LA ERA DEL FAUNO
Rateros de antes
A los rateros ya no los hacen como antes. Siempre repudiables, sus tácticas han ido del engaño al cinismo y del disimulado carterista al que roba Q350 millones de nuestros impuestos.
El ladrón producto de la fantasía, vestía camisa a rayas, guantes y antifaz. Se introducía en las casas por la ventana y llevaba un costal donde metía las joyas y los electrodomésticos. Algo de verdad habría en ello. Sucede que nuestra realidad es tan cruel que no creemos que hubiese tal tipo de ladrones. Cuando yo era niño, un hombre me abordó al salir del colegio. Me preguntó por Fulano Pérez, de sexto primaria. Recuerdo que yo estaba algo así como en tercero. En aquel entonces, siendo muy niño viajaba 10 kilómetros en bus, solo, y con cinco centavos de ida y cinco de vuelta.
Era la hora de salida y ya me dirigía a la parada. Me dijo que iba a buscar a Fulano porque habían quedado de verse allí, afuera del colegio Casa Central. Me contó que tenía en su casa una colección de carritos de juguete, unos álbumes con sus respectivas estampas aún sin pegar, cientos de sobrecitos listos para ser abiertos por algún niño que los quisiera. Debido a que no estaba Fulano Pérez, no sabía qué hacer ya que su madre, que era una señora muy mala, le había dicho que quemaría toda aquella fortuna a menos que se las regalara a un niño. Y como era amigo de Fulano Pérez que no llegó, un niño de sexto que yo jamás había visto, pese a que me lo describió detalladamente, entonces, qué lástima, su madre lo quemaría todo.

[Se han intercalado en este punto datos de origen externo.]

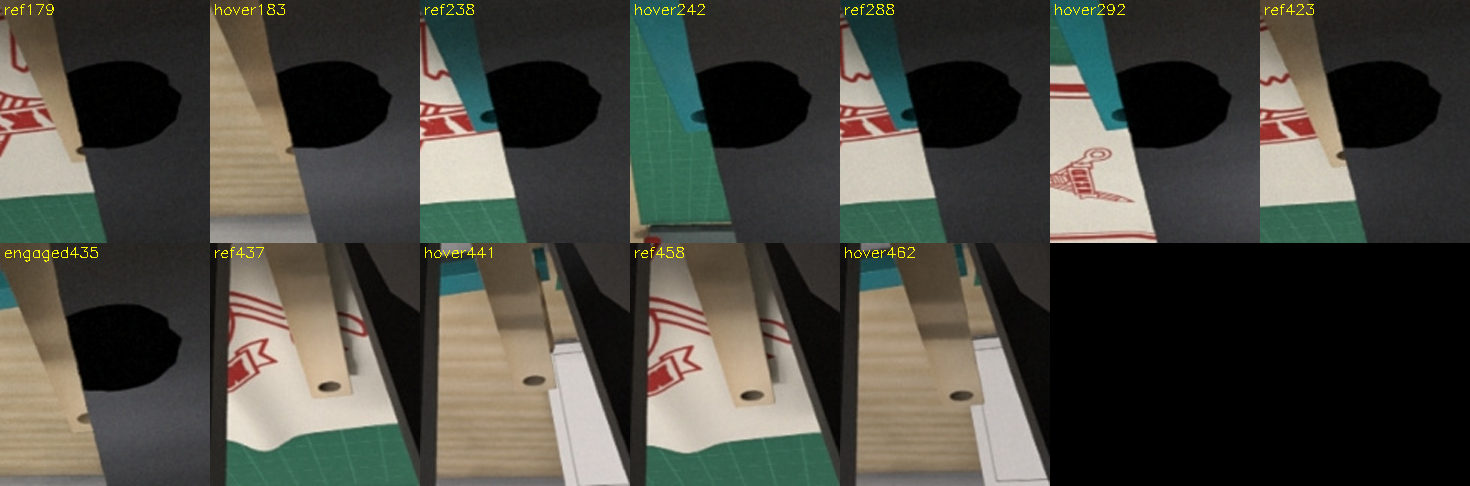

Ya para entonces yo estaba babeando. Era pobre y no podía imaginar cómo sería tener para mí tantos carritos de todos colores como me los describió: de bomberos, de carreras, de policía y carruajes. Las estampas, ni se diga, con todos los héroes de la televisión y otros llenos de superpoderes que ni me sabía. Ya me veía yo cargando para mi casa con el regalo del año. Lotería. El problema, me dijo, era que para sacarlo todo de su casa tenía que meterlo dentro de algo, en una bolsa, en un bolsón o… entre algunos zapatos. Le ofrecí ?sin pensarlo, como he ofrecido tantas cosas en la vida? mi chumpa de lona, nueva, la que él había estado mirando todo el tiempo. La usaría como un costal, me dijo. Le ofrecí también mi bolsón. Lo miró y no lo quiso. Era un bolsón viejo, atestado de cuadernos, tan pesado que por ser yo bajo de estatura me iba de lado y como usaba lentes fondos de botella me decían Abuelo.
Caminamos algunas cuadras y regresamos otras hacia el Paraninfo Universitario. Me dijo que allí vivía. Sí, en el Paraninfo. Sí, se lo creí. Lo esperaría a una cuadra, en lo que sacaba todo. La emoción que sentí fue muy profunda. Muy intensa.
Después de una hora comencé a sospechar que algo andaba mal. Ya el sol caía. Hacía un poco de frío, por lo que aquello debe haber ocurrido a principios o a finales de año. Esperé tanto hasta que comencé a caminar en sentido opuesto al Paraninfo. Es decir, no a buscar la casa, sino huyendo de mi primera vez. Eso es todo. Lamento si esperaban otro final.
Solo añadiré ?para compensar? una leyenda del folclor industrial mexicano, como la denomina y la escribe Gabriel Zaid: “Hay la historia del que llevaba materiales en una carretilla, sospechosamente. Una y otra vez, los inspectores revisaban la documentación, y todo estaba en regla; revisaban los materiales, para ver si no escondían otra cosa, y era inútil. El hombre se alejaba sonriendo, como triunfante de una travesura, y los inspectores se quedaban perplejos, derrotados en un juego que no entendían. Tardaron mucho en descubrir que se robaba las carretillas”.